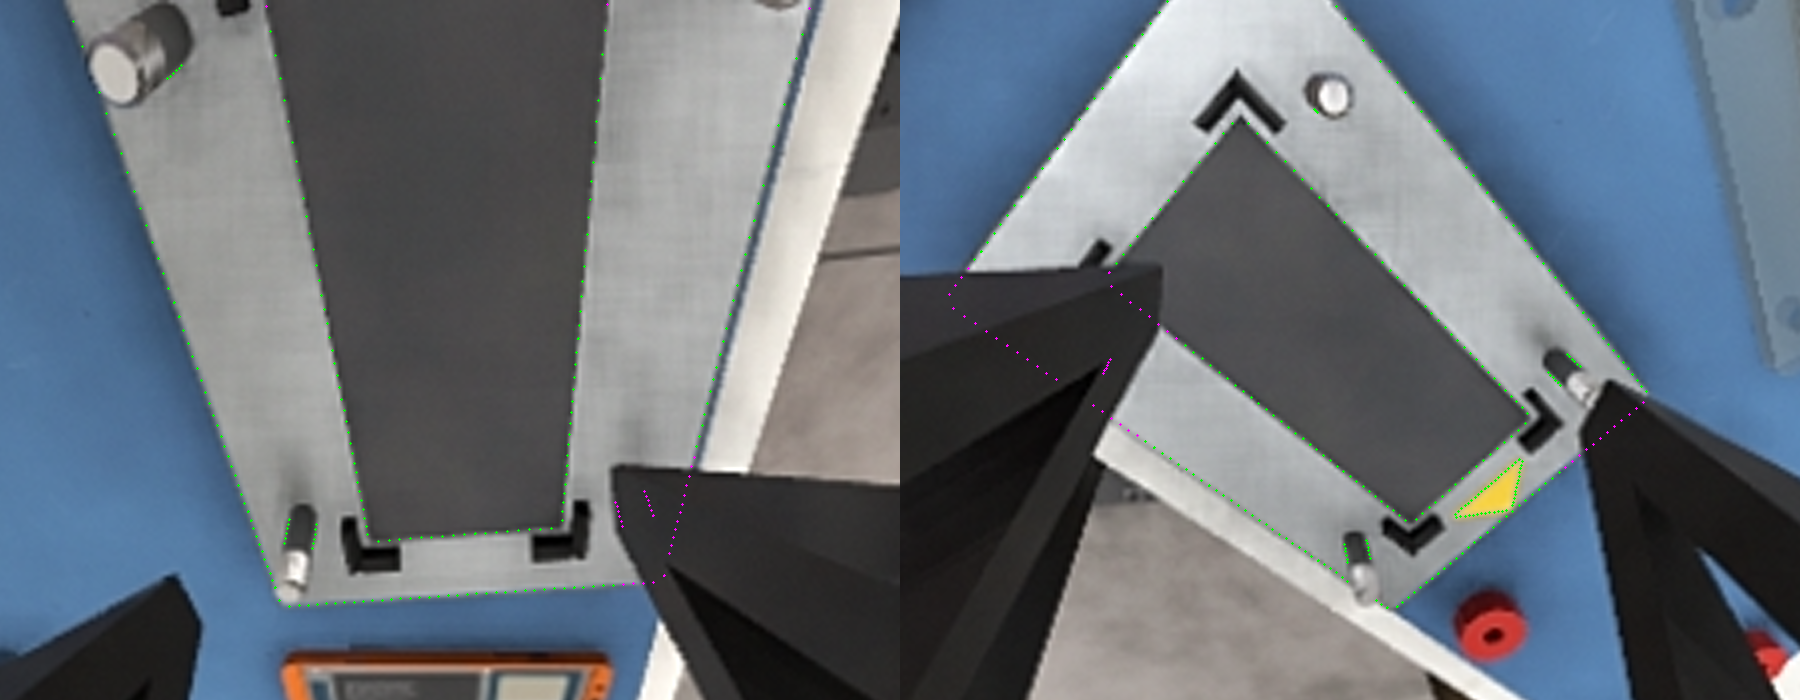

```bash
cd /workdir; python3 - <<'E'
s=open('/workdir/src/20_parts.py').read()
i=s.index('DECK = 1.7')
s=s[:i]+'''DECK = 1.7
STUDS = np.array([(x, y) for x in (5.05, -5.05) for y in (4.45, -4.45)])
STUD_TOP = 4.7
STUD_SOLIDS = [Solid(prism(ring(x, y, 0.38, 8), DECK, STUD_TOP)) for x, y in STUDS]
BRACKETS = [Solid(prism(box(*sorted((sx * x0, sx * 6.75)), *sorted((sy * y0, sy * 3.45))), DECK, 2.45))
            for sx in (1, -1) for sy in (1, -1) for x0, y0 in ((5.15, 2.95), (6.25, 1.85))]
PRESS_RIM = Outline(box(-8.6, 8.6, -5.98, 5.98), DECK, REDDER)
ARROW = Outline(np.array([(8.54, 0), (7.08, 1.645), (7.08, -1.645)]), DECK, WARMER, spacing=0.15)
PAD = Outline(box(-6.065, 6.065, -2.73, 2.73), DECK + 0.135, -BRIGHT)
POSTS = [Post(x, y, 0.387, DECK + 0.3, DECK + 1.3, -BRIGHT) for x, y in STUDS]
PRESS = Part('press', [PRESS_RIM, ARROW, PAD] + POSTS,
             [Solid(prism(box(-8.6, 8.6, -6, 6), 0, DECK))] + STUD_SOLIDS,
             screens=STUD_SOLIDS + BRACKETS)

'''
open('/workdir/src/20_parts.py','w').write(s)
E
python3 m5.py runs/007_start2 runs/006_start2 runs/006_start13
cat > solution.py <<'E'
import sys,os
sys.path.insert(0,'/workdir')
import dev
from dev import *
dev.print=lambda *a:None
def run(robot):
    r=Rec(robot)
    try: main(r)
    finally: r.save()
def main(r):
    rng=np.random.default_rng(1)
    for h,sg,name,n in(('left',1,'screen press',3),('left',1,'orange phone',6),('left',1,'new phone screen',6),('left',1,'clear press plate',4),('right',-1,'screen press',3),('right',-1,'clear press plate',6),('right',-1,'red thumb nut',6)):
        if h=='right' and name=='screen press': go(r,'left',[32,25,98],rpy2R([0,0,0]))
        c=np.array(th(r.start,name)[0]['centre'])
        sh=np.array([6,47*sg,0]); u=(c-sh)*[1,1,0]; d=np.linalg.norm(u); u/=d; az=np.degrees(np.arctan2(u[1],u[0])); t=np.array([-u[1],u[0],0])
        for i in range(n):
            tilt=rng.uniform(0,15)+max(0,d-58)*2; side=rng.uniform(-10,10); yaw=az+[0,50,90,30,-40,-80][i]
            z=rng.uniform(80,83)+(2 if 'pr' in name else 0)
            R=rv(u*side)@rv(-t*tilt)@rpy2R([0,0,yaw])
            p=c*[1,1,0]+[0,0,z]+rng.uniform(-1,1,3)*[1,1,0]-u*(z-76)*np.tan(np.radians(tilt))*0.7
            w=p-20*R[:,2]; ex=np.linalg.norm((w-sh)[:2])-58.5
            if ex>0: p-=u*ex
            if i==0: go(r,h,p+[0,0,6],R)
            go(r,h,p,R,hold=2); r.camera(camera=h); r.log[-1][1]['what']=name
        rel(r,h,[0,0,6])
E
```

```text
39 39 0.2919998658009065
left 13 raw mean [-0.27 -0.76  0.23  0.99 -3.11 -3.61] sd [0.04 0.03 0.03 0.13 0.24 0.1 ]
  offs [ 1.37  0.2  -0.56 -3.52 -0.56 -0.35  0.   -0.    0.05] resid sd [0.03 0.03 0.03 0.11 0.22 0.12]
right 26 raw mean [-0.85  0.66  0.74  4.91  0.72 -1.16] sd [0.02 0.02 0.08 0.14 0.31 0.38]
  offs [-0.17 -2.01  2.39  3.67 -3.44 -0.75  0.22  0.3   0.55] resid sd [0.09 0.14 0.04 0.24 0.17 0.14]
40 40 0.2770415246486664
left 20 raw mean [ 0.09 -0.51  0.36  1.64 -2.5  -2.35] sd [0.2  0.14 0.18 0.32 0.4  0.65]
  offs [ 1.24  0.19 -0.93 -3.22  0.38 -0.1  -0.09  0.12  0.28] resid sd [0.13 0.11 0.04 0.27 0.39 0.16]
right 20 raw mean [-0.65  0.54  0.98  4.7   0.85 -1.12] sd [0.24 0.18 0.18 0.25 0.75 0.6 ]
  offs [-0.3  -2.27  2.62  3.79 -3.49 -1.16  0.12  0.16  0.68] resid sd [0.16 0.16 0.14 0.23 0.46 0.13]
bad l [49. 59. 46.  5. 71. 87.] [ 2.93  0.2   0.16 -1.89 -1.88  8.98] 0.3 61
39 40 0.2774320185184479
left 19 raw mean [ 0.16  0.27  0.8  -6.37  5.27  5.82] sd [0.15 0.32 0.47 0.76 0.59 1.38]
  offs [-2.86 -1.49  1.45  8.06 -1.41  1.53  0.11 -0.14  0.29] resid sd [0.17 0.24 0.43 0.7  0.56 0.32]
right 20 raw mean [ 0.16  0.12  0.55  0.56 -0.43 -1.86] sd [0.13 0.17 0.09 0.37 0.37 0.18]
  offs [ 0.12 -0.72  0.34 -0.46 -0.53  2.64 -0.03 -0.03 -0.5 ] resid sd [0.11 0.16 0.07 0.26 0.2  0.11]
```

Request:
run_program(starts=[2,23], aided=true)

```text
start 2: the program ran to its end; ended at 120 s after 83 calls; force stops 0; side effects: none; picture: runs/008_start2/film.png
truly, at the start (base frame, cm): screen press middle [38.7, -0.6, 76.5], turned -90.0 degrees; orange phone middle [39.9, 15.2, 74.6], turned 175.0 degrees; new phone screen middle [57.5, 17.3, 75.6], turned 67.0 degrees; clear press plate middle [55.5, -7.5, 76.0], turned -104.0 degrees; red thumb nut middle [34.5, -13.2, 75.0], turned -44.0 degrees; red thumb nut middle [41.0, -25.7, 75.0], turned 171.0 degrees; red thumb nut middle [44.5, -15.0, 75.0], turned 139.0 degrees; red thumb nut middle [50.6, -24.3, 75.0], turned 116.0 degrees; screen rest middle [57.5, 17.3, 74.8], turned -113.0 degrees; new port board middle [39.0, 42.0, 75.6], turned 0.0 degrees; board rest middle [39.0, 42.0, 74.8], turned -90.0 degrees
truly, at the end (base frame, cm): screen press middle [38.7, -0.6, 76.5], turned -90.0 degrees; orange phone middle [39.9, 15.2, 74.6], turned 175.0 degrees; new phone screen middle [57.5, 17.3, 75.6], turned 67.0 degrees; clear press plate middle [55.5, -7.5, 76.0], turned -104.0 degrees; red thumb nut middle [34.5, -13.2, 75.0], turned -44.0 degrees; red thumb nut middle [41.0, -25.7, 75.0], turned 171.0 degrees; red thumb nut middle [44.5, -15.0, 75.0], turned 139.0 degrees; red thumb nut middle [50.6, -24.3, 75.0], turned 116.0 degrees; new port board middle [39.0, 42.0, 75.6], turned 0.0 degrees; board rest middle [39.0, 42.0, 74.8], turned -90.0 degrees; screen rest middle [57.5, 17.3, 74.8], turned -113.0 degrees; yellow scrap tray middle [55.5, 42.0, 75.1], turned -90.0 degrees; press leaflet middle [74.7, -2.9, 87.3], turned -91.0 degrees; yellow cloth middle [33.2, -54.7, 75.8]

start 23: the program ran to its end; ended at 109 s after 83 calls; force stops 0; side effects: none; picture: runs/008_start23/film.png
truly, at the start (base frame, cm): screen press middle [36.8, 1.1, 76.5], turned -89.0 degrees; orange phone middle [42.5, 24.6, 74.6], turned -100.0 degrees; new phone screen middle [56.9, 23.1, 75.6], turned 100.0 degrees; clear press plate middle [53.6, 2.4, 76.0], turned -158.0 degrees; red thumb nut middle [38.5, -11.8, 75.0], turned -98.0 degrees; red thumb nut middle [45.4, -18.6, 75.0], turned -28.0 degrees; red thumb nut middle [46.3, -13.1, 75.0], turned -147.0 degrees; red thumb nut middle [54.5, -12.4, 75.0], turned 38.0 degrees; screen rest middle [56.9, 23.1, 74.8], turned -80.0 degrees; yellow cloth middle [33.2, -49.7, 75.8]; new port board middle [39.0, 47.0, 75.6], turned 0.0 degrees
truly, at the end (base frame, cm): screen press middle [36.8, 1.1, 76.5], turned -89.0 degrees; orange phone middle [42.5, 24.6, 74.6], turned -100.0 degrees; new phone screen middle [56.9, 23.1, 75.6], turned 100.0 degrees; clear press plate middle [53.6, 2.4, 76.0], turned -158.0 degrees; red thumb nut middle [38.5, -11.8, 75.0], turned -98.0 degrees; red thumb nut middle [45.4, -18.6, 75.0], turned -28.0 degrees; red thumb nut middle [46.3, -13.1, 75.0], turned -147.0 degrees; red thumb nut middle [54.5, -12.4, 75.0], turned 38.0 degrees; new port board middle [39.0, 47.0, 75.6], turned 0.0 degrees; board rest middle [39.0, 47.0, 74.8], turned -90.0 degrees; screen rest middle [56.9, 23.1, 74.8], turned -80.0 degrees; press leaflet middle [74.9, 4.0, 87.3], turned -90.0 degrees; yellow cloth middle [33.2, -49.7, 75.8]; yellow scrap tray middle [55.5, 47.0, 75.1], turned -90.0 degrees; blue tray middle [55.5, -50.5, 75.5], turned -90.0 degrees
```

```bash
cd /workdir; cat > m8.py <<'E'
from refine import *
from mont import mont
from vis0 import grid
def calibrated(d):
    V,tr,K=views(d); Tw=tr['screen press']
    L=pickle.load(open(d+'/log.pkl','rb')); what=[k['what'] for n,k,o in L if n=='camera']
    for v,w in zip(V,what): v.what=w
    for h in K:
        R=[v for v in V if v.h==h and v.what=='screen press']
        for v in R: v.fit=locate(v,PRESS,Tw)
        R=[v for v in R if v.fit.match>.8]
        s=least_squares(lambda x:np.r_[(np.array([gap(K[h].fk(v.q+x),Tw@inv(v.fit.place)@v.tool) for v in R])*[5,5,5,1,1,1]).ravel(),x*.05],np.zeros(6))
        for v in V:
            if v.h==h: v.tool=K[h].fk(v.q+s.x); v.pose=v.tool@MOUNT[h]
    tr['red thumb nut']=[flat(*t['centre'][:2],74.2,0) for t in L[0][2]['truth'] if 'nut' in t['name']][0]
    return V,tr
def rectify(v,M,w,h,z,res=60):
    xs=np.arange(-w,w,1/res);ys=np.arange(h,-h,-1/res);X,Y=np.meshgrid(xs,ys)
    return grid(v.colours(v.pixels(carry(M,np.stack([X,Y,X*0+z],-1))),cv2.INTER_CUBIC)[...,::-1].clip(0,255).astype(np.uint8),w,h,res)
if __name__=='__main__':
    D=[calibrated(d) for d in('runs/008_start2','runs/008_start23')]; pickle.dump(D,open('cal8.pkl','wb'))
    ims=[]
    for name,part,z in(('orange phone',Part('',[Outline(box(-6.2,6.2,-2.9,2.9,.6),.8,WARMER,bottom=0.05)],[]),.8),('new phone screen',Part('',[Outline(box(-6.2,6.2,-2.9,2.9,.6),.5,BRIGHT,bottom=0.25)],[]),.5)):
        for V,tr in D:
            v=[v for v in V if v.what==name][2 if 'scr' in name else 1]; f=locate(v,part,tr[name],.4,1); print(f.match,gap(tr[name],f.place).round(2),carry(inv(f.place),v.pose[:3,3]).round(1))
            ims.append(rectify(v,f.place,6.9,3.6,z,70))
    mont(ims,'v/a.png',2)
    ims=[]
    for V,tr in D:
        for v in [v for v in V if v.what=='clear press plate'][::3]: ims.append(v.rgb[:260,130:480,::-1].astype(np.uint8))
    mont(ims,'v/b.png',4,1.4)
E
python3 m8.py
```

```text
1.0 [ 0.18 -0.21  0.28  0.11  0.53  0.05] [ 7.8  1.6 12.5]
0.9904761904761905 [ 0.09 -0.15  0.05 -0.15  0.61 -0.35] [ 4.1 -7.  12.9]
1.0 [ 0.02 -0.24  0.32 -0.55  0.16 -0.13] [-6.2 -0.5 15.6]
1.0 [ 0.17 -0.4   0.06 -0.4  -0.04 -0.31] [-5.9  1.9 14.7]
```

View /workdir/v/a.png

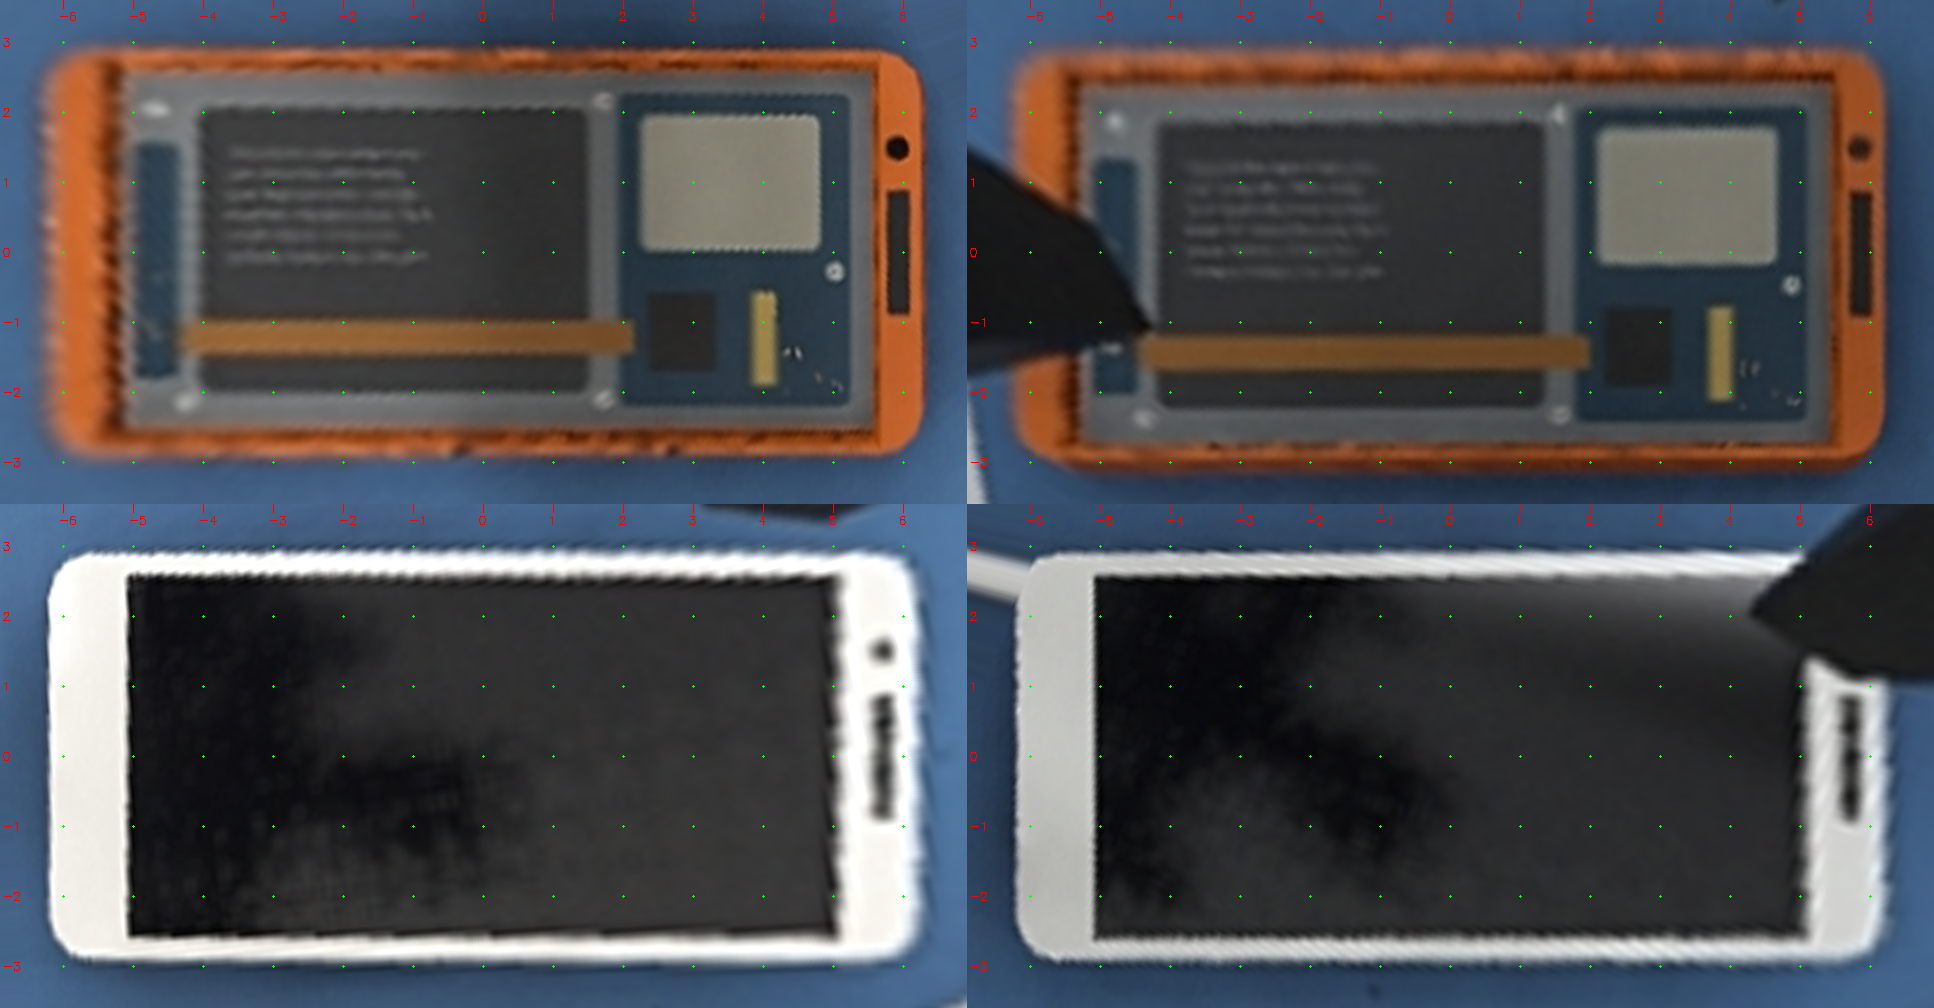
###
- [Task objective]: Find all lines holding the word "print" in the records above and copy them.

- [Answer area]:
dev.print=lambda *a:None
            v=[v for v in V if v.what==name][2 if 'scr' in name else 1]; f=locate(v,part,tr[name],.4,1); print(f.match,gap(tr[name],f.place).round(2),carry(inv(f.place),v.pose[:3,3]).round(1))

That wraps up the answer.